Once she realised that I wasn't open to the idea of her moving up here with me, she all but crumbled. The tears had killed me – knowing that I was the one who was causing her such pain and anguish was like having my own heart ripped out and I guess in a way it was torn from my body because this was the woman, I had always assumed that I would spend the rest of my life with, but I knew now that it had to be done. I knew that to stay with her and let her believe that everything was fine, that we were fine would be a fate worse than death because the bond between Sage and I would only ruin us both if it went unchecked. Nathan had confirmed that the other night. And even if I were the asshole, I feel like I am right now, I would be sentencing Mary to a life where she would never be loved in the way that she so rightly deserved to be.
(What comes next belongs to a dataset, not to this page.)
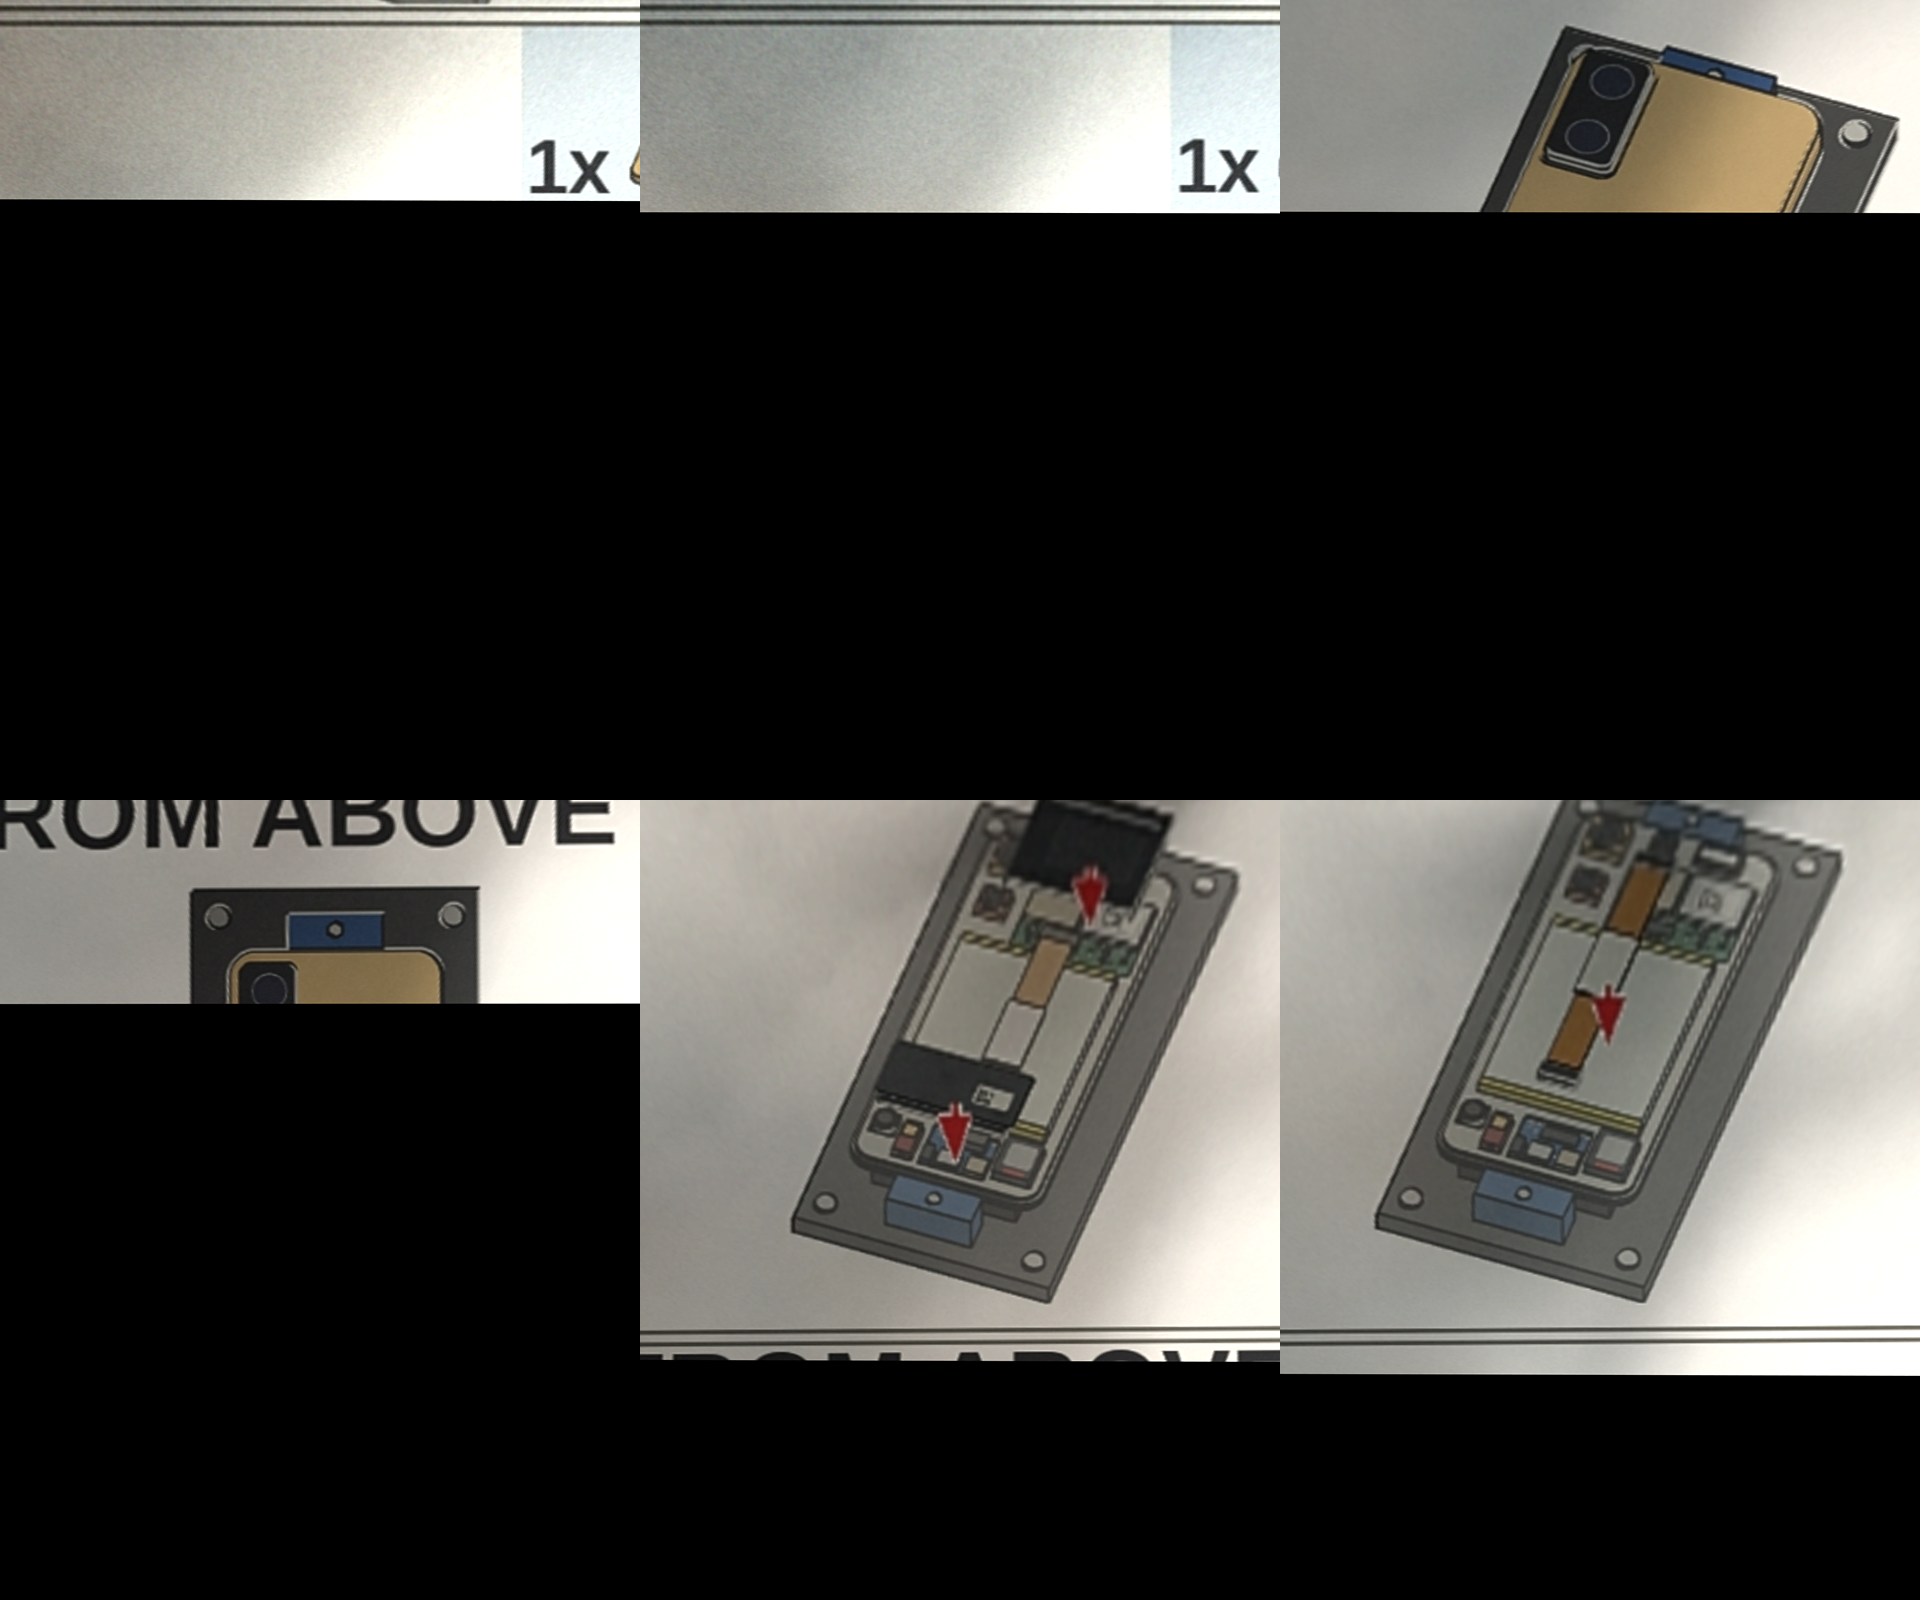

After hours of going back and forth with each other – yelling and screaming at one another – she couldn't understand why I was ending things if I loved her and I grew frustrated that I couldn't simply tell her the truth, talking calmly where we confessed that we might be holding onto something that had naturally run its course, we even cried together – agreeing that there was going to be a grieving period for both of us, eventually there was nothing else to do but to walk away. And that was when it hit me – if I had truly been in love with Mary, if I had been completely devoted to her there was no way that I could have walked away. Now that isn't to say that I didn't love her at all because I did, and I know that there is going to be a huge part of me that will always hold her in my heart, but our relationship wasn't fated. Us together wasn't set in stone, not the way Sage and I were.

I had stumbled through the portal around three-am and it took me a further two hours to decompress enough to fall asleep. It had been fitful and disturbed – images of Mary hurt and trapped, locked up and scared. When I woke up, I called my mom just to make sure that she checked on my ex.

Fuck.

I never imagined that I would ever call Mary my ex. I never intended to be with anyone but her. I had foolishly believed that I was one of those rare cases when a supe falls in love with a human and the fated-bond sparks. Then I met Sage. And my whole world went up in flames. Everything I believed was knocked on its head and I had no chance in fighting it because the bond between a fated-couple was infinite and demanding. I could feel it now. The way it was unrelenting. Now that I was unattached it screamed at me to complete the connection with Sage.

"Oh, hey Jay-bird-" Eve stumbled through the door that led down to the underground lair where she was residing with her own fated-mates.

"Hey, Evie-" I smiled at her. I liked this girl's energy – she was surprisingly uncomplicated, despite her heritage and lineage, she was one of those rare people who was down to earth and what you saw was what you got.

"Are you ok?" She was instantly concerned.

"Yeah, why?"

"For the very first time, I am seeing an aura and I have read enough to know that the brown you have surrounding you is giving off stressed vibes, so are you really, ok?" She asked me, a depth of compassion in her tone that definitely leads to a sense of calm washing over me.